Redefining What It Means to Be Engaged

Constant presence is not a requirement for engagement and in most cases, the opposite is true. Creativity needs space, depth requires absence and relationships will thrive when they’re chosen and not when they are compelled. In a cultural sense, we are still becoming accustomed to this idea and we’re still equating visibility with value and speed with care. But, some of the most meaningful contributions take place off-screen when it’s quiet and there’s room to think. 

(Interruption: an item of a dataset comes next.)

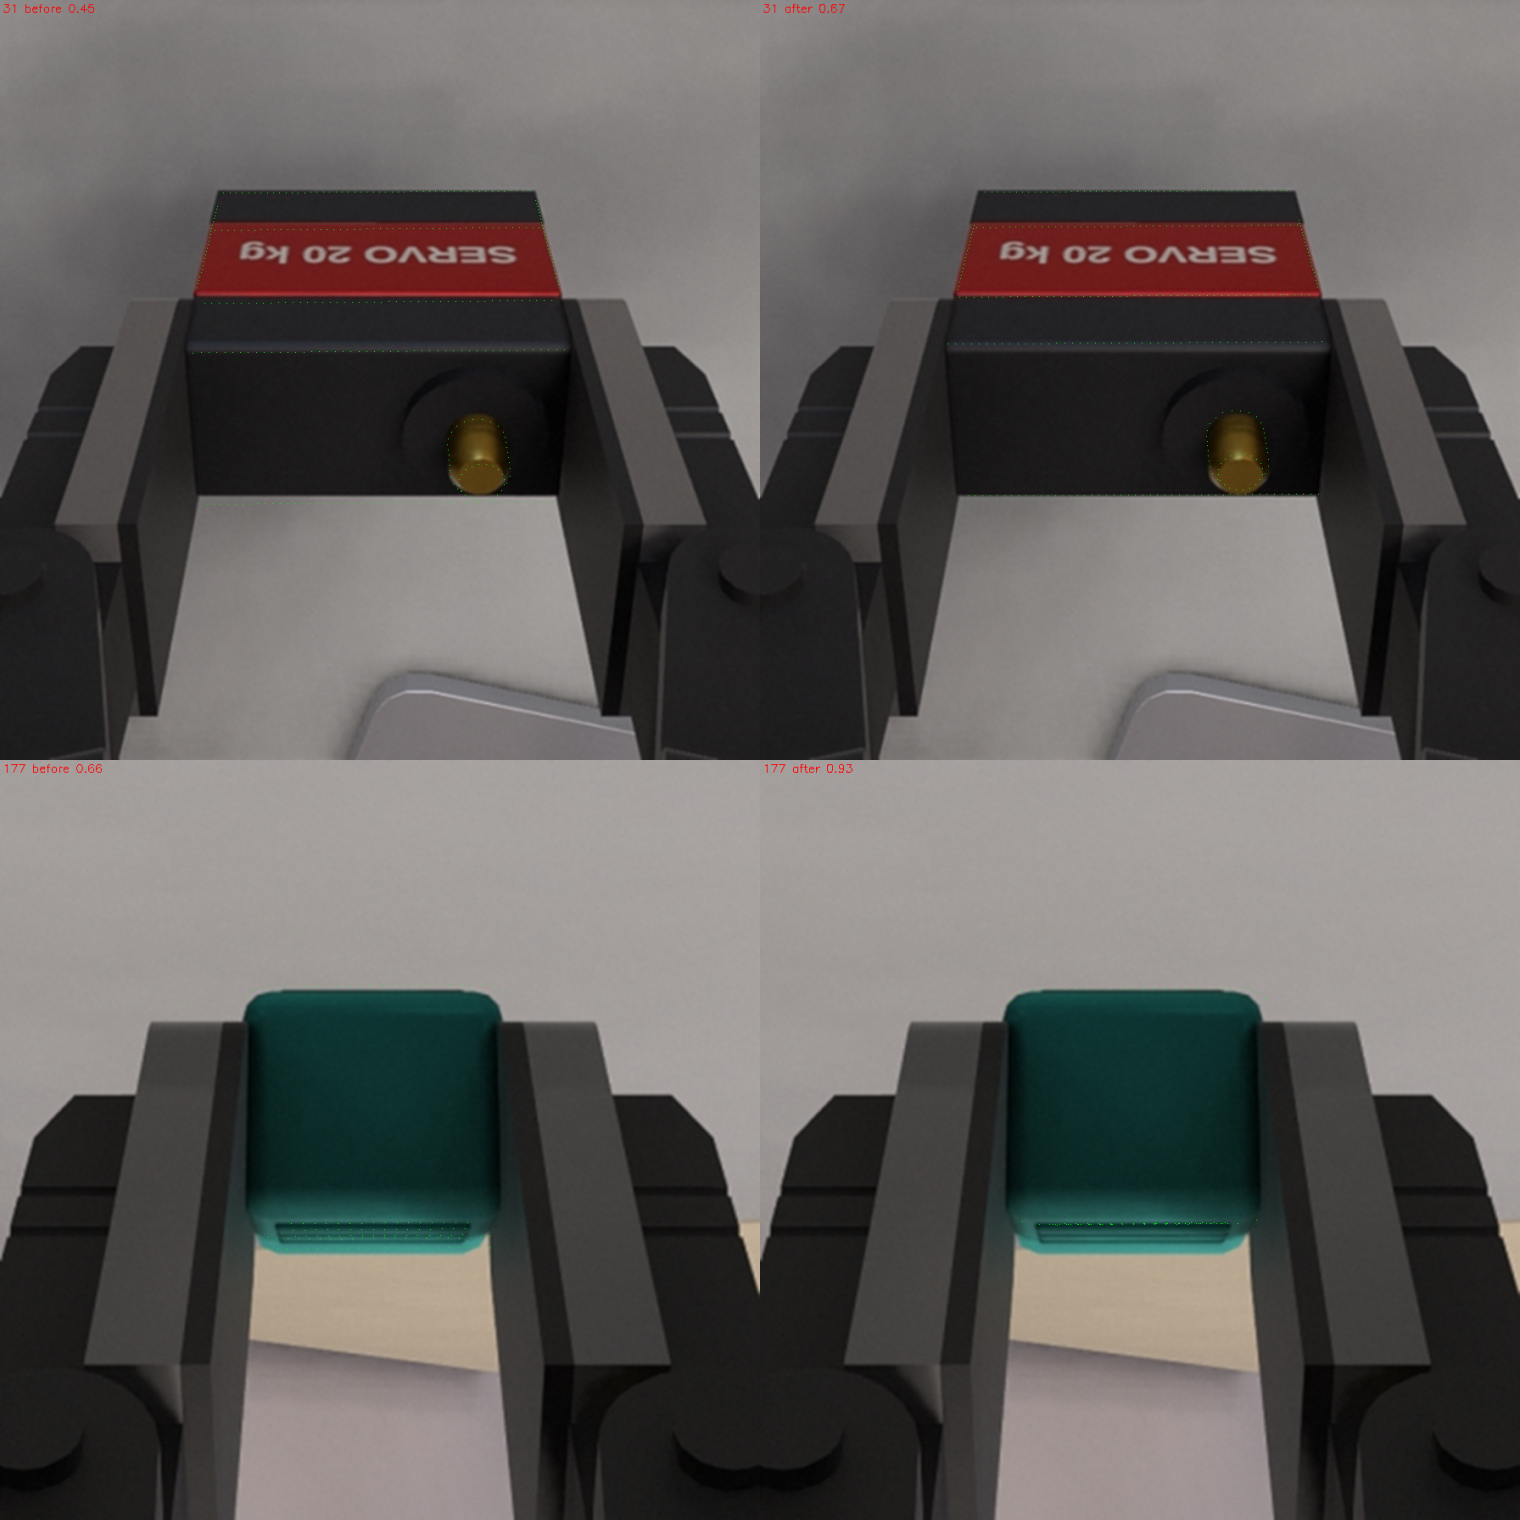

There is a growing counter culture that advocates for asynchronous work, intentional tech usage and slower media consumption. These are gaining traction and in books like Deep Work by Cal Newport compelling arguments are made for the reclamation of focus as a competitive advantage. These ideas are resonating with people because they offer an alternative narrative about productivity and worth. 

Source: Shutterstock

Turning Down the Volume Without Leaving the Party

The goal is not to delete every app, become a technophobe and retreat to a cabin in the wilderness. It’s to lower the background obligations to ensure that you can make choices again. When you are not always-on, you can decide when you should engage fully and when it’s time to take a step back. This restores a sense of agency that being constantly available will erode. In a practical sense this is the implementation of small cumulative changes, like: adjusting notification settings, delaying responses without explanation and using a calendar that has white empty space on it. Gradually, these small signals will tell your nervous system that it’s safe to rest.

The Quiet Payoff

When you become less available you don’t disappear, you become more present in your own life. The conversations feel richer, work is more intentional and rest is fully earned rather than being stolen and incomplete. This is not a rejection of connection, it’s choosing to engage in a deliberate manner. In a culture where the default is constant availability this choice is radical. The turn off even for a short while is not an escape, it’s returning to a more natural way of life.